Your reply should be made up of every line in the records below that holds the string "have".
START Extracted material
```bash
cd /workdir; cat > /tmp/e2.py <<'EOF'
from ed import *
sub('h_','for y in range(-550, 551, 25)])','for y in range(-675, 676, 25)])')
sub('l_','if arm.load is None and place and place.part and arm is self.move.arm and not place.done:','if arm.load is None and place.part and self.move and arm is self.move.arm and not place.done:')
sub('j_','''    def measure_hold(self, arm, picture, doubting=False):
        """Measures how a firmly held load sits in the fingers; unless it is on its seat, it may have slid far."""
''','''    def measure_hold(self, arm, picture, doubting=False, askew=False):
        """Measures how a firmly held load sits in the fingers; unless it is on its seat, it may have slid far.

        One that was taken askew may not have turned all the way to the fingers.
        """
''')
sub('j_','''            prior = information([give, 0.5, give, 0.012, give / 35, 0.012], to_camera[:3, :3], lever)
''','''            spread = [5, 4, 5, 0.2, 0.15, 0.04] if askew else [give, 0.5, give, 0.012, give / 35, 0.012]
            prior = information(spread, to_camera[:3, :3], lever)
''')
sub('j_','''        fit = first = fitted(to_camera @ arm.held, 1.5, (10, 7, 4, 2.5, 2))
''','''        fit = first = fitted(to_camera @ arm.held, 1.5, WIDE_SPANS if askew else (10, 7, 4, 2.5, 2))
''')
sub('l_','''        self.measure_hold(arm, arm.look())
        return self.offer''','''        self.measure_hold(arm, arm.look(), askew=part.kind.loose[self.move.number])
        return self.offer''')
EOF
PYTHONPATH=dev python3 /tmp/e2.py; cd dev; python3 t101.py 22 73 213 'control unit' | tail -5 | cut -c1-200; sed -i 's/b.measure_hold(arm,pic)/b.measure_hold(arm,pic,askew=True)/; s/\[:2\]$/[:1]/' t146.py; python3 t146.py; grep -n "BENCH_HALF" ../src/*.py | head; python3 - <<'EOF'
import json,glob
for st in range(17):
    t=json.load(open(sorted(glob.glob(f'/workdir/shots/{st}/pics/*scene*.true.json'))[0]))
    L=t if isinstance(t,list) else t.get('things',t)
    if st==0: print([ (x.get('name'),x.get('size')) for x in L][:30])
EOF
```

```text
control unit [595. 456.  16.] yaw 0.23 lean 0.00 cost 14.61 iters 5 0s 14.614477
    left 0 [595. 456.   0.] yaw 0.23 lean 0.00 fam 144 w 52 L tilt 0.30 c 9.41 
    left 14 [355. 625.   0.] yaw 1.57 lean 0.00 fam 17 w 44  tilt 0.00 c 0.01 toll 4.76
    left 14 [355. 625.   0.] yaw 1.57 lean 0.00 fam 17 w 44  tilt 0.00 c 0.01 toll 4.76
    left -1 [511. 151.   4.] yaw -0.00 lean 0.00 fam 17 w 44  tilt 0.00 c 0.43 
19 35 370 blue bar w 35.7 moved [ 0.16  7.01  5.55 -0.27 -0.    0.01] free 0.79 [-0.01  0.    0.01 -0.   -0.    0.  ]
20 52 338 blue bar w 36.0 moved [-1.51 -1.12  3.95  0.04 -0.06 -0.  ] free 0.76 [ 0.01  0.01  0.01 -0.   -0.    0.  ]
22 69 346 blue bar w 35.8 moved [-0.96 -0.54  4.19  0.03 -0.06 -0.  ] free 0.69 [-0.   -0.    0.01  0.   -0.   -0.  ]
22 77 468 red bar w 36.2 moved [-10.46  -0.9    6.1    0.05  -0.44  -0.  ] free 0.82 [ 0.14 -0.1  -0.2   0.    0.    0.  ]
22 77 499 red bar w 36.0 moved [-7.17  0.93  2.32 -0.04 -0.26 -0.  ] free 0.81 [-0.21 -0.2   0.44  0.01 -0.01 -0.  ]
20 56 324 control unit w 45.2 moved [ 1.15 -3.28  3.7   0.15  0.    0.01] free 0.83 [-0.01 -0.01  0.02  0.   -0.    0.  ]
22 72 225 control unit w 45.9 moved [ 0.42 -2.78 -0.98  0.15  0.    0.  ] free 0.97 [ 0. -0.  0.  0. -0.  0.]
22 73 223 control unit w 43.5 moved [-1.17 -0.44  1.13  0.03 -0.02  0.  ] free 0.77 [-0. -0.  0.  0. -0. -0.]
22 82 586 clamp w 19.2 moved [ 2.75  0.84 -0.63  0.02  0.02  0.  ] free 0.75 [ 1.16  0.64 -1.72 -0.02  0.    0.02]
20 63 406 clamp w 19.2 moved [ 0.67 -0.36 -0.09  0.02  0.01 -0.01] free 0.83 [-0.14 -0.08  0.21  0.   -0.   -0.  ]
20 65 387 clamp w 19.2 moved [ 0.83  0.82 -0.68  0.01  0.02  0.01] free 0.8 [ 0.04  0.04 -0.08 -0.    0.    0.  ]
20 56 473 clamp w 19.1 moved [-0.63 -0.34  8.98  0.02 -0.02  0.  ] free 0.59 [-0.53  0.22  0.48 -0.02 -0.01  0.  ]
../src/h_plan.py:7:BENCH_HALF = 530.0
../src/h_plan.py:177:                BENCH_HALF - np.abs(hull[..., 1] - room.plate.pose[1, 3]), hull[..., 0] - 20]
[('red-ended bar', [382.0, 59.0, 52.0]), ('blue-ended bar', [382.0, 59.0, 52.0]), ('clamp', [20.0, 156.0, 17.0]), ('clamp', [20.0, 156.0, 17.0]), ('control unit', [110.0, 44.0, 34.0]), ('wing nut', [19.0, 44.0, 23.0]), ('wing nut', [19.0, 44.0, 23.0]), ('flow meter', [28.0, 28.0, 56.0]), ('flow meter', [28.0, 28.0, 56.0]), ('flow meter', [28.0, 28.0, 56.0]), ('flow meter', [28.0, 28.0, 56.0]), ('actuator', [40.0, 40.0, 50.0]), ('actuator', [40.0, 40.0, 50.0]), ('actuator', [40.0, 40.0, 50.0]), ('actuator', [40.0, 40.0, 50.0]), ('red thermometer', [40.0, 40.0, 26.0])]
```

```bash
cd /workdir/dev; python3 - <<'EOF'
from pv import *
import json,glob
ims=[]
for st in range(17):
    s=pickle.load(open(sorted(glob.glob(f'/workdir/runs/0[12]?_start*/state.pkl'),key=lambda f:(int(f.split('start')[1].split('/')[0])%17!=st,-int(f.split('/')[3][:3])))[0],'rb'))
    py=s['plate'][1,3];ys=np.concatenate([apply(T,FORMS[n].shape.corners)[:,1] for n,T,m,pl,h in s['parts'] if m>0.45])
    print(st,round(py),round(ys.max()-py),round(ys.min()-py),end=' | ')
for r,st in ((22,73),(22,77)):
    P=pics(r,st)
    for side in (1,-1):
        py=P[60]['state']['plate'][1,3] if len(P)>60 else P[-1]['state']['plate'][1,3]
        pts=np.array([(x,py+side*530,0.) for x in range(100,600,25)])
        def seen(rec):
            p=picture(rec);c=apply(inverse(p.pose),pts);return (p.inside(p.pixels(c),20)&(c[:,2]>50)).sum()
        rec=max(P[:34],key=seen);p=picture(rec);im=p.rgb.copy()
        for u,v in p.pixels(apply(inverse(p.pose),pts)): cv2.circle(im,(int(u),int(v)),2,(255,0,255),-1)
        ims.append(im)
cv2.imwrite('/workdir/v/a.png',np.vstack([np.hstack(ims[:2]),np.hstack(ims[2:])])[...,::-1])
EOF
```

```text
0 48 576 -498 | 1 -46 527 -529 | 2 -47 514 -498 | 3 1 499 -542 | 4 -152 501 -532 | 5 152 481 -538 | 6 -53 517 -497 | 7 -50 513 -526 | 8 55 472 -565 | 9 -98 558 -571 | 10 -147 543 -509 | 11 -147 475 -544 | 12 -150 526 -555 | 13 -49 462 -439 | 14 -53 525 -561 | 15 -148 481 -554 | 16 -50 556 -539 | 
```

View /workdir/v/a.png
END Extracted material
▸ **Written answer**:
        """Measures how a firmly held load sits in the fingers; unless it is on its seat, it may have slid far."""
        """Measures how a firmly held load sits in the fingers; unless it is on its seat, it may have slid far.
        One that was taken askew may not have turned all the way to the fingers.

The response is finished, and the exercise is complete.